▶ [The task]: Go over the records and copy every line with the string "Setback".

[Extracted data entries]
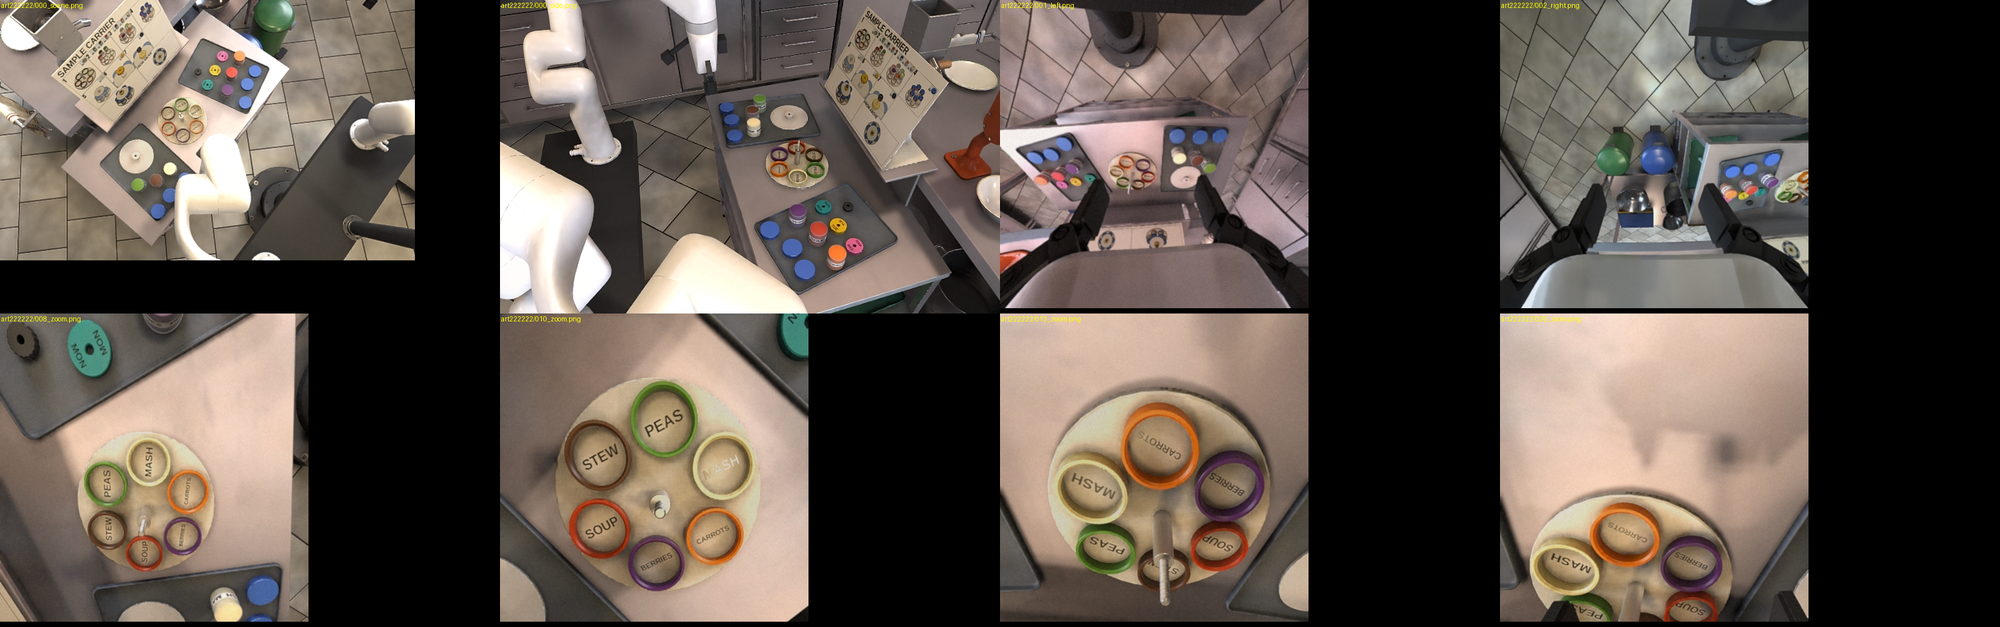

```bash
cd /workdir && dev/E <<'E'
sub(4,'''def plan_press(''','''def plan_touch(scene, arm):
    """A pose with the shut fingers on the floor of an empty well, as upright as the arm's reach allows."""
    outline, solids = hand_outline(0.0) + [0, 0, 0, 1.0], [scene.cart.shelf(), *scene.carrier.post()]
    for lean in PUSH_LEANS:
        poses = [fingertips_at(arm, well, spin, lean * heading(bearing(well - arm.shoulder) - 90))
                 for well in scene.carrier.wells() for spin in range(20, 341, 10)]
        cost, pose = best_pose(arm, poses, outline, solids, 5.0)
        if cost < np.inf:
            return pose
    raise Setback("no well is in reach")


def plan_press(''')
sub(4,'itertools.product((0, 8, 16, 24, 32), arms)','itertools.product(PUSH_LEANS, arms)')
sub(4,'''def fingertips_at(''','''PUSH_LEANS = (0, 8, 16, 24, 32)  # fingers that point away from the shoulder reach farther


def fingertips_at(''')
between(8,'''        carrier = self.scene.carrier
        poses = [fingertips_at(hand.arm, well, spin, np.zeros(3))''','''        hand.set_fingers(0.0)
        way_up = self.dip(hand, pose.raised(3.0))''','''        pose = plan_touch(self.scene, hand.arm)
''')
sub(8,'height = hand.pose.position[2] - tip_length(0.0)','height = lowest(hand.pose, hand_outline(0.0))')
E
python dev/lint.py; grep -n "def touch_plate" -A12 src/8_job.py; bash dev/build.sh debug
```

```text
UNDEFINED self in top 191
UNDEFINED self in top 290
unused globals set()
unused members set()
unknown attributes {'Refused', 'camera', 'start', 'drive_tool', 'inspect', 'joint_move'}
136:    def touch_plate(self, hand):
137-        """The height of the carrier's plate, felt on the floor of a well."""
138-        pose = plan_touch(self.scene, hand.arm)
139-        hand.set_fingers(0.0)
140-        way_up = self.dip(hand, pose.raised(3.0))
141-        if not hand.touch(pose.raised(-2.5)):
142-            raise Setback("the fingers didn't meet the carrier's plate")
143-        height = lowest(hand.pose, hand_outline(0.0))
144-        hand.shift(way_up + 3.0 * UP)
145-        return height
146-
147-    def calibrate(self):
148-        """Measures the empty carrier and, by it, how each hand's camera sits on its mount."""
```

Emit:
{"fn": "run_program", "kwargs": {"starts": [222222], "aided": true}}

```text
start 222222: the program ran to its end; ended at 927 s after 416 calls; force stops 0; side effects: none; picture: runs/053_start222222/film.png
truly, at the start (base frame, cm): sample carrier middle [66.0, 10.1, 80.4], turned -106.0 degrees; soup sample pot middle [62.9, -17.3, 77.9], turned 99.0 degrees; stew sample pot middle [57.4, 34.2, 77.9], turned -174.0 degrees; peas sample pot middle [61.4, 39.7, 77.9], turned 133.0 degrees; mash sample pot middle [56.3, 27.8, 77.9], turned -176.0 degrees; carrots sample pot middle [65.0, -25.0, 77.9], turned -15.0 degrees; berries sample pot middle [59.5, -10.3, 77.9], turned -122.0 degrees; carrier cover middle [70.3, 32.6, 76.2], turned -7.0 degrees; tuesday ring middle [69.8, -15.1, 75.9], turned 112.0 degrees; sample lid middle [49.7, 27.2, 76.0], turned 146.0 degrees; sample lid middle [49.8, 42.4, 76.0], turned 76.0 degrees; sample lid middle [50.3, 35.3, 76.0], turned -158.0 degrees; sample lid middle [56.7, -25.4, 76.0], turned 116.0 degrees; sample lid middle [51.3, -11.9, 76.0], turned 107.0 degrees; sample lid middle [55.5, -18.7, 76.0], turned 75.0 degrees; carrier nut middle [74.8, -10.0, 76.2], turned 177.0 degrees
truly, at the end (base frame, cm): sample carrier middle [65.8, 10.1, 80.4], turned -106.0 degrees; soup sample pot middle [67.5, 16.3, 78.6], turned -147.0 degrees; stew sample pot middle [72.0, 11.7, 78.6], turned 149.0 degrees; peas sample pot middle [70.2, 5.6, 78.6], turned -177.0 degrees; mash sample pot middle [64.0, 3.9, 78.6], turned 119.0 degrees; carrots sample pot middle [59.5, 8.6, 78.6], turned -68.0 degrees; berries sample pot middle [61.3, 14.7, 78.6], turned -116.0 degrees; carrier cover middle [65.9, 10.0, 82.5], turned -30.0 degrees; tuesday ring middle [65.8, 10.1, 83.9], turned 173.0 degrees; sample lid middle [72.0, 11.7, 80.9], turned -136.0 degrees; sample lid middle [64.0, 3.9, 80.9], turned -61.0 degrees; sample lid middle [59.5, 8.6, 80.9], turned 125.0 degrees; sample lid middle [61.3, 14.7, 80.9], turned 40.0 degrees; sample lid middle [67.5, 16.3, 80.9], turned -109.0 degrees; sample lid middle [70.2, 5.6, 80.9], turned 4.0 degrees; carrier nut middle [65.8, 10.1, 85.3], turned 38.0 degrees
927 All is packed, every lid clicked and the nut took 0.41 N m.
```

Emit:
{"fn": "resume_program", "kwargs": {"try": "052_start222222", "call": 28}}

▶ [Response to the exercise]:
    raise Setback("no well is in reach")
142-            raise Setback("the fingers didn't meet the carrier's plate")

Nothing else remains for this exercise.